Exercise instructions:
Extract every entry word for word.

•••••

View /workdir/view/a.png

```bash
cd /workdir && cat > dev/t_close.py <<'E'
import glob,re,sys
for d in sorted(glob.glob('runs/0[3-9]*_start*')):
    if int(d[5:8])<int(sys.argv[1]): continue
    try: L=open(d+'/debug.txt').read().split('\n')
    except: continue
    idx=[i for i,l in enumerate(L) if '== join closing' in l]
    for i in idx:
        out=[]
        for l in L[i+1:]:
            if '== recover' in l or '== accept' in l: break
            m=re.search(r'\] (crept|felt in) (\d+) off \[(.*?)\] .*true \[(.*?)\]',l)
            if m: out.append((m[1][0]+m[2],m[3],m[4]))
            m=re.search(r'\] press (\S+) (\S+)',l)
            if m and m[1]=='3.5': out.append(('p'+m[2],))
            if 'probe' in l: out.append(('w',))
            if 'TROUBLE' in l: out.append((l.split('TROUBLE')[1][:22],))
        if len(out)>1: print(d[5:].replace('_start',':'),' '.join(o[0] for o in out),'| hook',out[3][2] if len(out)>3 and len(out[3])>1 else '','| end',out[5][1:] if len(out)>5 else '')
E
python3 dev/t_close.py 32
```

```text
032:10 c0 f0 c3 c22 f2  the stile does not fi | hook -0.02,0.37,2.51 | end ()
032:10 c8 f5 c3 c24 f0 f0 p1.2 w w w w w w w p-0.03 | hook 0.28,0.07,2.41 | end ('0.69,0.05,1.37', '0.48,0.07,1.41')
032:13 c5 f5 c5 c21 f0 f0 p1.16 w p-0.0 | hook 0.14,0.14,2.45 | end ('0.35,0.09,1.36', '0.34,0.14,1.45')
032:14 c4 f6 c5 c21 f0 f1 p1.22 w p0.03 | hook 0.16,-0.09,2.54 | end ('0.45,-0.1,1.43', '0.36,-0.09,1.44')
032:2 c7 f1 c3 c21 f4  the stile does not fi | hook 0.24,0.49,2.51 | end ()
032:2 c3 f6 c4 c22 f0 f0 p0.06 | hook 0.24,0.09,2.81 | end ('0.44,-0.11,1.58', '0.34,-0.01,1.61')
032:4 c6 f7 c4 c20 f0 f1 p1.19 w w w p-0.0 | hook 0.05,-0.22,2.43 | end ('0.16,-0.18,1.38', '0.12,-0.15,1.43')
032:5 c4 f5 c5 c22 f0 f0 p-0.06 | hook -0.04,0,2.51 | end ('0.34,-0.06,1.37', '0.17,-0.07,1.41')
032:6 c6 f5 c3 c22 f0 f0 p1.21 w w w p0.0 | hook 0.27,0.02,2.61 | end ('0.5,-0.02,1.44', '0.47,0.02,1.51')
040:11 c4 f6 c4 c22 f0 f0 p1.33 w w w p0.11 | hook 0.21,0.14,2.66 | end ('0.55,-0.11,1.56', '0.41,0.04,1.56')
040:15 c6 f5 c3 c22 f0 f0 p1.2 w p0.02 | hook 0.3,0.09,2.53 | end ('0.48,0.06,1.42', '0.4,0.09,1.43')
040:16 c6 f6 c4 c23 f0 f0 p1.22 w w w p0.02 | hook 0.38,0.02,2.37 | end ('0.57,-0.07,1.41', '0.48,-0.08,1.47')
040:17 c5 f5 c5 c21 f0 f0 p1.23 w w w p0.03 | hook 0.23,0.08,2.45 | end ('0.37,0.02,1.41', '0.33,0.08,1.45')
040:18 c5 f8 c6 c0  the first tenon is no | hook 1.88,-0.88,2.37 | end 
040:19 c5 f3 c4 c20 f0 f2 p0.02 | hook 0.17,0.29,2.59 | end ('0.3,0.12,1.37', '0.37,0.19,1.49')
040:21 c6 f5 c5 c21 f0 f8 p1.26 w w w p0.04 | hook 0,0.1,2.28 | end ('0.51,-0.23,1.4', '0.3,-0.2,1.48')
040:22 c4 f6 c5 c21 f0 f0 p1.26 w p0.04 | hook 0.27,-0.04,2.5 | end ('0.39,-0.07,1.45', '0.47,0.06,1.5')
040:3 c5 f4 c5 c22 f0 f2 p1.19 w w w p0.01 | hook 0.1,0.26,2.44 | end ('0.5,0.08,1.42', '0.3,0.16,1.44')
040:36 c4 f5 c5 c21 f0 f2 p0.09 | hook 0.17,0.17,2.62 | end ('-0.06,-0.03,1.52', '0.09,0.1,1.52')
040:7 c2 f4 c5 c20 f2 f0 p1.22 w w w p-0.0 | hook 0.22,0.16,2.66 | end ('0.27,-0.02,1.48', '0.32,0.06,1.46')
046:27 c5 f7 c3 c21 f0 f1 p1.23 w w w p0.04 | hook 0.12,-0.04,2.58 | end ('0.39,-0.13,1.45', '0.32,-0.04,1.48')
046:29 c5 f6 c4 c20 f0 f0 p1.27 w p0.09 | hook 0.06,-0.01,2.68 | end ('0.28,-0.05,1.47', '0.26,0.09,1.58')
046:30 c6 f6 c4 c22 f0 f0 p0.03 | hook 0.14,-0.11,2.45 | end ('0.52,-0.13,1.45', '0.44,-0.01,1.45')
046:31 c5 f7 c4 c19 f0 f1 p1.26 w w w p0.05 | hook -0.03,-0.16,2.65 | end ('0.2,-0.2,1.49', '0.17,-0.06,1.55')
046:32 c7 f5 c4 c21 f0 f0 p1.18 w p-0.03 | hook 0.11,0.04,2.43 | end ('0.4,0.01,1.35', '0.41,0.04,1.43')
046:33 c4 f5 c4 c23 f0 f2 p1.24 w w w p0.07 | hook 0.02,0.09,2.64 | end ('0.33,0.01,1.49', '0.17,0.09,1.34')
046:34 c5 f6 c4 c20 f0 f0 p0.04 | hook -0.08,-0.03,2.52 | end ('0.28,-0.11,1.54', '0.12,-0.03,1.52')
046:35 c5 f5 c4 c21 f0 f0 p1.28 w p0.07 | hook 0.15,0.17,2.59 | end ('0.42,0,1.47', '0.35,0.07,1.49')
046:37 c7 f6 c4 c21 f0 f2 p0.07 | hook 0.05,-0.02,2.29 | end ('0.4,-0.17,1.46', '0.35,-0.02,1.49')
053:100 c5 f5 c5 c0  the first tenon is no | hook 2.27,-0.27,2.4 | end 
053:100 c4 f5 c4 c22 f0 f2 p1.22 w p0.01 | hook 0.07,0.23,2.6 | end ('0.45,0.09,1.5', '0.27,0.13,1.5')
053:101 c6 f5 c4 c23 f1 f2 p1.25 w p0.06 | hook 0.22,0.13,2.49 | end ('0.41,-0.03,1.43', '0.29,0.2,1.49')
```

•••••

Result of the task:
View /workdir/view/a.png

```bash
cd /workdir && cat > dev/t_close.py <<'E'
import glob,re,sys
for d in sorted(glob.glob('runs/0[3-9]*_start*')):
    if int(d[5:8])<int(sys.argv[1]): continue
    try: L=open(d+'/debug.txt').read().split('\n')
    except: continue
    idx=[i for i,l in enumerate(L) if '== join closing' in l]
    for i in idx:
        out=[]
        for l in L[i+1:]:
            if '== recover' in l or '== accept' in l: break
            m=re.search(r'\] (crept|felt in) (\d+) off \[(.*?)\] .*true \[(.*?)\]',l)
            if m: out.append((m[1][0]+m[2],m[3],m[4]))
            m=re.search(r'\] press (\S+) (\S+)',l)
            if m and m[1]=='3.5': out.append(('p'+m[2],))
            if 'probe' in l: out.append(('w',))
            if 'TROUBLE' in l: out.append((l.split('TROUBLE')[1][:22],))
        if len(out)>1: print(d[5:].replace('_start',':'),' '.join(o[0] for o in out),'| hook',out[3][2] if len(out)>3 and len(out[3])>1 else '','| end',out[5][1:] if len(out)>5 else '')
E
python3 dev/t_close.py 32
```

```text
032:10 c0 f0 c3 c22 f2  the stile does not fi | hook -0.02,0.37,2.51 | end ()
032:10 c8 f5 c3 c24 f0 f0 p1.2 w w w w w w w p-0.03 | hook 0.28,0.07,2.41 | end ('0.69,0.05,1.37', '0.48,0.07,1.41')
032:13 c5 f5 c5 c21 f0 f0 p1.16 w p-0.0 | hook 0.14,0.14,2.45 | end ('0.35,0.09,1.36', '0.34,0.14,1.45')
032:14 c4 f6 c5 c21 f0 f1 p1.22 w p0.03 | hook 0.16,-0.09,2.54 | end ('0.45,-0.1,1.43', '0.36,-0.09,1.44')
032:2 c7 f1 c3 c21 f4  the stile does not fi | hook 0.24,0.49,2.51 | end ()
032:2 c3 f6 c4 c22 f0 f0 p0.06 | hook 0.24,0.09,2.81 | end ('0.44,-0.11,1.58', '0.34,-0.01,1.61')
032:4 c6 f7 c4 c20 f0 f1 p1.19 w w w p-0.0 | hook 0.05,-0.22,2.43 | end ('0.16,-0.18,1.38', '0.12,-0.15,1.43')
032:5 c4 f5 c5 c22 f0 f0 p-0.06 | hook -0.04,0,2.51 | end ('0.34,-0.06,1.37', '0.17,-0.07,1.41')
032:6 c6 f5 c3 c22 f0 f0 p1.21 w w w p0.0 | hook 0.27,0.02,2.61 | end ('0.5,-0.02,1.44', '0.47,0.02,1.51')
040:11 c4 f6 c4 c22 f0 f0 p1.33 w w w p0.11 | hook 0.21,0.14,2.66 | end ('0.55,-0.11,1.56', '0.41,0.04,1.56')
040:15 c6 f5 c3 c22 f0 f0 p1.2 w p0.02 | hook 0.3,0.09,2.53 | end ('0.48,0.06,1.42', '0.4,0.09,1.43')
040:16 c6 f6 c4 c23 f0 f0 p1.22 w w w p0.02 | hook 0.38,0.02,2.37 | end ('0.57,-0.07,1.41', '0.48,-0.08,1.47')
040:17 c5 f5 c5 c21 f0 f0 p1.23 w w w p0.03 | hook 0.23,0.08,2.45 | end ('0.37,0.02,1.41', '0.33,0.08,1.45')
040:18 c5 f8 c6 c0  the first tenon is no | hook 1.88,-0.88,2.37 | end 
040:19 c5 f3 c4 c20 f0 f2 p0.02 | hook 0.17,0.29,2.59 | end ('0.3,0.12,1.37', '0.37,0.19,1.49')
040:21 c6 f5 c5 c21 f0 f8 p1.26 w w w p0.04 | hook 0,0.1,2.28 | end ('0.51,-0.23,1.4', '0.3,-0.2,1.48')
040:22 c4 f6 c5 c21 f0 f0 p1.26 w p0.04 | hook 0.27,-0.04,2.5 | end ('0.39,-0.07,1.45', '0.47,0.06,1.5')
040:3 c5 f4 c5 c22 f0 f2 p1.19 w w w p0.01 | hook 0.1,0.26,2.44 | end ('0.5,0.08,1.42', '0.3,0.16,1.44')
040:36 c4 f5 c5 c21 f0 f2 p0.09 | hook 0.17,0.17,2.62 | end ('-0.06,-0.03,1.52', '0.09,0.1,1.52')
040:7 c2 f4 c5 c20 f2 f0 p1.22 w w w p-0.0 | hook 0.22,0.16,2.66 | end ('0.27,-0.02,1.48', '0.32,0.06,1.46')
046:27 c5 f7 c3 c21 f0 f1 p1.23 w w w p0.04 | hook 0.12,-0.04,2.58 | end ('0.39,-0.13,1.45', '0.32,-0.04,1.48')
046:29 c5 f6 c4 c20 f0 f0 p1.27 w p0.09 | hook 0.06,-0.01,2.68 | end ('0.28,-0.05,1.47', '0.26,0.09,1.58')
046:30 c6 f6 c4 c22 f0 f0 p0.03 | hook 0.14,-0.11,2.45 | end ('0.52,-0.13,1.45', '0.44,-0.01,1.45')
046:31 c5 f7 c4 c19 f0 f1 p1.26 w w w p0.05 | hook -0.03,-0.16,2.65 | end ('0.2,-0.2,1.49', '0.17,-0.06,1.55')
046:32 c7 f5 c4 c21 f0 f0 p1.18 w p-0.03 | hook 0.11,0.04,2.43 | end ('0.4,0.01,1.35', '0.41,0.04,1.43')
046:33 c4 f5 c4 c23 f0 f2 p1.24 w w w p0.07 | hook 0.02,0.09,2.64 | end ('0.33,0.01,1.49', '0.17,0.09,1.34')
046:34 c5 f6 c4 c20 f0 f0 p0.04 | hook -0.08,-0.03,2.52 | end ('0.28,-0.11,1.54', '0.12,-0.03,1.52')
046:35 c5 f5 c4 c21 f0 f0 p1.28 w p0.07 | hook 0.15,0.17,2.59 | end ('0.42,0,1.47', '0.35,0.07,1.49')
046:37 c7 f6 c4 c21 f0 f2 p0.07 | hook 0.05,-0.02,2.29 | end ('0.4,-0.17,1.46', '0.35,-0.02,1.49')
053:100 c5 f5 c5 c0  the first tenon is no | hook 2.27,-0.27,2.4 | end 
053:100 c4 f5 c4 c22 f0 f2 p1.22 w p0.01 | hook 0.07,0.23,2.6 | end ('0.45,0.09,1.5', '0.27,0.13,1.5')
053:101 c6 f5 c4 c23 f1 f2 p1.25 w p0.06 | hook 0.22,0.13,2.49 | end ('0.41,-0.03,1.43', '0.29,0.2,1.49')
```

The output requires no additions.